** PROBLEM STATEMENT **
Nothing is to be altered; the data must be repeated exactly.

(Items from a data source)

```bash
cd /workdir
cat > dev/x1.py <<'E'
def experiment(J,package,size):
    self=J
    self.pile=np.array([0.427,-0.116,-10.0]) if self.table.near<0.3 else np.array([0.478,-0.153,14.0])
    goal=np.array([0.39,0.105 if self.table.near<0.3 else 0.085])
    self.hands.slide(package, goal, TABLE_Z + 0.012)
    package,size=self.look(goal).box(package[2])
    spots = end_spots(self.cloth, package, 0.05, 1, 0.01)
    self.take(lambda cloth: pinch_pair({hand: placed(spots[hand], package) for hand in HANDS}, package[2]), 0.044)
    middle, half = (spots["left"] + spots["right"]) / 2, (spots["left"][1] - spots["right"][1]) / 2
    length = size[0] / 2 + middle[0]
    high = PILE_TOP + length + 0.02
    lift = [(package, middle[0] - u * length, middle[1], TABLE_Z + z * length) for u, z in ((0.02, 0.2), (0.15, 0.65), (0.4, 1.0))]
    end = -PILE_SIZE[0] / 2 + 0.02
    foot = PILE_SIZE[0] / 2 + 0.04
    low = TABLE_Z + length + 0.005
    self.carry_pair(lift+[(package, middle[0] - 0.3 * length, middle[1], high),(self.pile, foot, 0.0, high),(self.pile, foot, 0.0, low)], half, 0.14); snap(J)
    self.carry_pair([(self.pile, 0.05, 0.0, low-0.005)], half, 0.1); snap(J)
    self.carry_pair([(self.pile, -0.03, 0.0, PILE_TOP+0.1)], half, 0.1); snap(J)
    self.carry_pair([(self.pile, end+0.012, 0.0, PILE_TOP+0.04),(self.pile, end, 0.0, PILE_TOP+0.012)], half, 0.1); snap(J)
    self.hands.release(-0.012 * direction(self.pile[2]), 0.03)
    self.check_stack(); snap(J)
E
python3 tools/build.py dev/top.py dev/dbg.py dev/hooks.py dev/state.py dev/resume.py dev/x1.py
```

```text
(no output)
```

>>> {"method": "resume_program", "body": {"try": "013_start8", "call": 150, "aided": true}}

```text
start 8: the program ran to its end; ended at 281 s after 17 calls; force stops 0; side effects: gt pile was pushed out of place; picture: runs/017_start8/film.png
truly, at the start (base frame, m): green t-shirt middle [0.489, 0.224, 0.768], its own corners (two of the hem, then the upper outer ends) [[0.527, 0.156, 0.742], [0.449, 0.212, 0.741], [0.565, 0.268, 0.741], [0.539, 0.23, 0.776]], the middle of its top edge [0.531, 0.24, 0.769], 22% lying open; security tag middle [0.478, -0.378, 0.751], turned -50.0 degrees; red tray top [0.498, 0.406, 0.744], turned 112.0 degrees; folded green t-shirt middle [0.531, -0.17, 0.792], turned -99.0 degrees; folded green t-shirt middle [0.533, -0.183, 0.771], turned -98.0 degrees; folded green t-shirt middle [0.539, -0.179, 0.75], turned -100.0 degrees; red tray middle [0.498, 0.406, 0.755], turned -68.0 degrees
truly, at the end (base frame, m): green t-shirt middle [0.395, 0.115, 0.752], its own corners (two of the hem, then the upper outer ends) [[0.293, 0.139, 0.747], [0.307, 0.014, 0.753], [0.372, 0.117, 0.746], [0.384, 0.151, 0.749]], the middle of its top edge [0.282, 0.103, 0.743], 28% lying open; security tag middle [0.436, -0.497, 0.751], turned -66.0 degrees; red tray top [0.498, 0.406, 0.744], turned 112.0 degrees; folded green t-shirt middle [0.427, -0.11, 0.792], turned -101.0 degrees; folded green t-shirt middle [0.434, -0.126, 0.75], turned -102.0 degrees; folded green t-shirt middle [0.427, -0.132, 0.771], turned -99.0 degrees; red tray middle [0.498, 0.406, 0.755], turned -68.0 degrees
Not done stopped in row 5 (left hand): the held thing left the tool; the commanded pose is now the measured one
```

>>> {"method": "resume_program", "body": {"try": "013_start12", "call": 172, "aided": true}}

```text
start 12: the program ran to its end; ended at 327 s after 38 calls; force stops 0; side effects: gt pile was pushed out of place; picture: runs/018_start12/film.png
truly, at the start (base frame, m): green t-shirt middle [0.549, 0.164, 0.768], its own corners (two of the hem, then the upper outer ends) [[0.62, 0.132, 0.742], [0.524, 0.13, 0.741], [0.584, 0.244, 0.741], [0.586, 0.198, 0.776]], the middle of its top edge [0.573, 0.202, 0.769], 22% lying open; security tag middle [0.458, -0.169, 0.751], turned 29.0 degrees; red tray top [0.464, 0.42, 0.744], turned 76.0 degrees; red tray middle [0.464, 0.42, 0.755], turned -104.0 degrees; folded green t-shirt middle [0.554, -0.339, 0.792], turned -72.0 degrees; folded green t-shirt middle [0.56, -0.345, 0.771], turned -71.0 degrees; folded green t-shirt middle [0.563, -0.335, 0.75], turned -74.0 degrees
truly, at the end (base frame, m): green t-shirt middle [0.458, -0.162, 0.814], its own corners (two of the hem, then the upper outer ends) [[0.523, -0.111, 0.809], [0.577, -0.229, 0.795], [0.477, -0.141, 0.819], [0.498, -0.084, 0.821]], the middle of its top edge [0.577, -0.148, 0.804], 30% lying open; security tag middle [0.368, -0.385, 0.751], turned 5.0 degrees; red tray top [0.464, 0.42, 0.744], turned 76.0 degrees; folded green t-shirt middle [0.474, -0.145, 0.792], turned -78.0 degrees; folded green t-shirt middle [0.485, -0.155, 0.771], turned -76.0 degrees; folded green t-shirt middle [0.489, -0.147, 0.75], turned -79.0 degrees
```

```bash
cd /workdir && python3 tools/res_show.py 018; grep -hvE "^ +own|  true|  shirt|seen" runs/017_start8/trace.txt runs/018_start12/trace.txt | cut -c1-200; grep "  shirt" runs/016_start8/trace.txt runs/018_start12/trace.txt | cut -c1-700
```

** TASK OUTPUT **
```bash
cd /workdir
cat > dev/x1.py <<'E'
def experiment(J,package,size):
    self=J
    self.pile=np.array([0.427,-0.116,-10.0]) if self.table.near<0.3 else np.array([0.478,-0.153,14.0])
    goal=np.array([0.39,0.105 if self.table.near<0.3 else 0.085])
    self.hands.slide(package, goal, TABLE_Z + 0.012)
    package,size=self.look(goal).box(package[2])
    spots = end_spots(self.cloth, package, 0.05, 1, 0.01)
    self.take(lambda cloth: pinch_pair({hand: placed(spots[hand], package) for hand in HANDS}, package[2]), 0.044)
    middle, half = (spots["left"] + spots["right"]) / 2, (spots["left"][1] - spots["right"][1]) / 2
    length = size[0] / 2 + middle[0]
    high = PILE_TOP + length + 0.02
    lift = [(package, middle[0] - u * length, middle[1], TABLE_Z + z * length) for u, z in ((0.02, 0.2), (0.15, 0.65), (0.4, 1.0))]
    end = -PILE_SIZE[0] / 2 + 0.02
    foot = PILE_SIZE[0] / 2 + 0.04
    low = TABLE_Z + length + 0.005
    self.carry_pair(lift+[(package, middle[0] - 0.3 * length, middle[1], high),(self.pile, foot, 0.0, high),(self.pile, foot, 0.0, low)], half, 0.14); snap(J)
    self.carry_pair([(self.pile, 0.05, 0.0, low-0.005)], half, 0.1); snap(J)
    self.carry_pair([(self.pile, -0.03, 0.0, PILE_TOP+0.1)], half, 0.1); snap(J)
    self.carry_pair([(self.pile, end+0.012, 0.0, PILE_TOP+0.04),(self.pile, end, 0.0, PILE_TOP+0.012)], half, 0.1); snap(J)
    self.hands.release(-0.012 * direction(self.pile[2]), 0.03)
    self.check_stack(); snap(J)
E
python3 tools/build.py dev/top.py dev/dbg.py dev/hooks.py dev/state.py dev/resume.py dev/x1.py
```

```text
(no output)
```

>>> {"method": "resume_program", "body": {"try": "013_start8", "call": 150, "aided": true}}

```text
start 8: the program ran to its end; ended at 281 s after 17 calls; force stops 0; side effects: gt pile was pushed out of place; picture: runs/017_start8/film.png
truly, at the start (base frame, m): green t-shirt middle [0.489, 0.224, 0.768], its own corners (two of the hem, then the upper outer ends) [[0.527, 0.156, 0.742], [0.449, 0.212, 0.741], [0.565, 0.268, 0.741], [0.539, 0.23, 0.776]], the middle of its top edge [0.531, 0.24, 0.769], 22% lying open; security tag middle [0.478, -0.378, 0.751], turned -50.0 degrees; red tray top [0.498, 0.406, 0.744], turned 112.0 degrees; folded green t-shirt middle [0.531, -0.17, 0.792], turned -99.0 degrees; folded green t-shirt middle [0.533, -0.183, 0.771], turned -98.0 degrees; folded green t-shirt middle [0.539, -0.179, 0.75], turned -100.0 degrees; red tray middle [0.498, 0.406, 0.755], turned -68.0 degrees
truly, at the end (base frame, m): green t-shirt middle [0.395, 0.115, 0.752], its own corners (two of the hem, then the upper outer ends) [[0.293, 0.139, 0.747], [0.307, 0.014, 0.753], [0.372, 0.117, 0.746], [0.384, 0.151, 0.749]], the middle of its top edge [0.282, 0.103, 0.743], 28% lying open; security tag middle [0.436, -0.497, 0.751], turned -66.0 degrees; red tray top [0.498, 0.406, 0.744], turned 112.0 degrees; folded green t-shirt middle [0.427, -0.11, 0.792], turned -101.0 degrees; folded green t-shirt middle [0.434, -0.126, 0.75], turned -102.0 degrees; folded green t-shirt middle [0.427, -0.132, 0.771], turned -99.0 degrees; red tray middle [0.498, 0.406, 0.755], turned -68.0 degrees
Not done stopped in row 5 (left hand): the held thing left the tool; the commanded pose is now the measured one
```

>>> {"method": "resume_program", "body": {"try": "013_start12", "call": 172, "aided": true}}

```text
start 12: the program ran to its end; ended at 327 s after 38 calls; force stops 0; side effects: gt pile was pushed out of place; picture: runs/018_start12/film.png
truly, at the start (base frame, m): green t-shirt middle [0.549, 0.164, 0.768], its own corners (two of the hem, then the upper outer ends) [[0.62, 0.132, 0.742], [0.524, 0.13, 0.741], [0.584, 0.244, 0.741], [0.586, 0.198, 0.776]], the middle of its top edge [0.573, 0.202, 0.769], 22% lying open; security tag middle [0.458, -0.169, 0.751], turned 29.0 degrees; red tray top [0.464, 0.42, 0.744], turned 76.0 degrees; red tray middle [0.464, 0.42, 0.755], turned -104.0 degrees; folded green t-shirt middle [0.554, -0.339, 0.792], turned -72.0 degrees; folded green t-shirt middle [0.56, -0.345, 0.771], turned -71.0 degrees; folded green t-shirt middle [0.563, -0.335, 0.75], turned -74.0 degrees
truly, at the end (base frame, m): green t-shirt middle [0.458, -0.162, 0.814], its own corners (two of the hem, then the upper outer ends) [[0.523, -0.111, 0.809], [0.577, -0.229, 0.795], [0.477, -0.141, 0.819], [0.498, -0.084, 0.821]], the middle of its top edge [0.577, -0.148, 0.804], 30% lying open; security tag middle [0.368, -0.385, 0.751], turned 5.0 degrees; red tray top [0.464, 0.42, 0.744], turned 76.0 degrees; folded green t-shirt middle [0.474, -0.145, 0.792], turned -78.0 degrees; folded green t-shirt middle [0.485, -0.155, 0.771], turned -76.0 degrees; folded green t-shirt middle [0.489, -0.147, 0.75], turned -79.0 degrees
```

```bash
cd /workdir && python3 tools/res_show.py 018; grep -hvE "^ +own|  true|  shirt|seen" runs/017_start8/trace.txt runs/018_start12/trace.txt | cut -c1-200; grep "  shirt" runs/016_start8/trace.txt runs/018_start12/trace.txt | cut -c1-700
```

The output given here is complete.